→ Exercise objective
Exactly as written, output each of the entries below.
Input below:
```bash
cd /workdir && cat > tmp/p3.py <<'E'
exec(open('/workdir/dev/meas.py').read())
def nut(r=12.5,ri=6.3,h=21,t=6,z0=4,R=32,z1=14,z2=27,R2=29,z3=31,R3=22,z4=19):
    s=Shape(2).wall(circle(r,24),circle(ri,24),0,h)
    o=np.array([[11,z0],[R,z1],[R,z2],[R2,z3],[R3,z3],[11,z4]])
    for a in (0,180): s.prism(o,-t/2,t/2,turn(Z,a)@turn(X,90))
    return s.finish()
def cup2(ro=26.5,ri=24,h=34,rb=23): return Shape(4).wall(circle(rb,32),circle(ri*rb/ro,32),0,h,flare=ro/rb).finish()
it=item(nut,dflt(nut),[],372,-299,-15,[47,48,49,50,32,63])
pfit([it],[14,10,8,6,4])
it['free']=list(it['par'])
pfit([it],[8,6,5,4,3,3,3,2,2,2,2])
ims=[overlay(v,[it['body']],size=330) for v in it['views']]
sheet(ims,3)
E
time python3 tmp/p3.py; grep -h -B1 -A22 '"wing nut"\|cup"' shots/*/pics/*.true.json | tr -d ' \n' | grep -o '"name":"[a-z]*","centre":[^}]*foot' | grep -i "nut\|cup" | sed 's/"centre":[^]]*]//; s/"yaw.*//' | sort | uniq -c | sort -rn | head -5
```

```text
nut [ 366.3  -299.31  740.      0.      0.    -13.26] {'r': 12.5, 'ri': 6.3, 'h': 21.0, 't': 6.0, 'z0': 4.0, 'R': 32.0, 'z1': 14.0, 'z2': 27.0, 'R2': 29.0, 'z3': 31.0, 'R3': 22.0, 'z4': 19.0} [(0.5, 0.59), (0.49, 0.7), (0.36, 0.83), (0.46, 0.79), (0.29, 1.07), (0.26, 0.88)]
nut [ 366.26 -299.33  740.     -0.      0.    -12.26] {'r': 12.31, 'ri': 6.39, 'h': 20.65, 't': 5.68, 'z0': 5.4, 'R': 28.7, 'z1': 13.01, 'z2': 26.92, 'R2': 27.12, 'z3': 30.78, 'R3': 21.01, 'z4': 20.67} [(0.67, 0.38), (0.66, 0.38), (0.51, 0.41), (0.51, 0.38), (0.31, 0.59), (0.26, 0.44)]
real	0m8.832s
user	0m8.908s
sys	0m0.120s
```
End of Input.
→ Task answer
```bash
cd /workdir && cat > tmp/p3.py <<'E'
exec(open('/workdir/dev/meas.py').read())
def nut(r=12.5,ri=6.3,h=21,t=6,z0=4,R=32,z1=14,z2=27,R2=29,z3=31,R3=22,z4=19):
    s=Shape(2).wall(circle(r,24),circle(ri,24),0,h)
    o=np.array([[11,z0],[R,z1],[R,z2],[R2,z3],[R3,z3],[11,z4]])
    for a in (0,180): s.prism(o,-t/2,t/2,turn(Z,a)@turn(X,90))
    return s.finish()
def cup2(ro=26.5,ri=24,h=34,rb=23): return Shape(4).wall(circle(rb,32),circle(ri*rb/ro,32),0,h,flare=ro/rb).finish()
it=item(nut,dflt(nut),[],372,-299,-15,[47,48,49,50,32,63])
pfit([it],[14,10,8,6,4])
it['free']=list(it['par'])
pfit([it],[8,6,5,4,3,3,3,2,2,2,2])
ims=[overlay(v,[it['body']],size=330) for v in it['views']]
sheet(ims,3)
E
time python3 tmp/p3.py; grep -h -B1 -A22 '"wing nut"\|cup"' shots/*/pics/*.true.json | tr -d ' \n' | grep -o '"name":"[a-z]*","centre":[^}]*foot' | grep -i "nut\|cup" | sed 's/"centre":[^]]*]//; s/"yaw.*//' | sort | uniq -c | sort -rn | head -5
```

```text
nut [ 366.3  -299.31  740.      0.      0.    -13.26] {'r': 12.5, 'ri': 6.3, 'h': 21.0, 't': 6.0, 'z0': 4.0, 'R': 32.0, 'z1': 14.0, 'z2': 27.0, 'R2': 29.0, 'z3': 31.0, 'R3': 22.0, 'z4': 19.0} [(0.5, 0.59), (0.49, 0.7), (0.36, 0.83), (0.46, 0.79), (0.29, 1.07), (0.26, 0.88)]
nut [ 366.26 -299.33  740.     -0.      0.    -12.26] {'r': 12.31, 'ri': 6.39, 'h': 20.65, 't': 5.68, 'z0': 5.4, 'R': 28.7, 'z1': 13.01, 'z2': 26.92, 'R2': 27.12, 'z3': 30.78, 'R3': 21.01, 'z4': 20.67} [(0.67, 0.38), (0.66, 0.38), (0.51, 0.41), (0.51, 0.38), (0.31, 0.59), (0.26, 0.44)]
real	0m8.832s
user	0m8.908s
sys	0m0.120s
```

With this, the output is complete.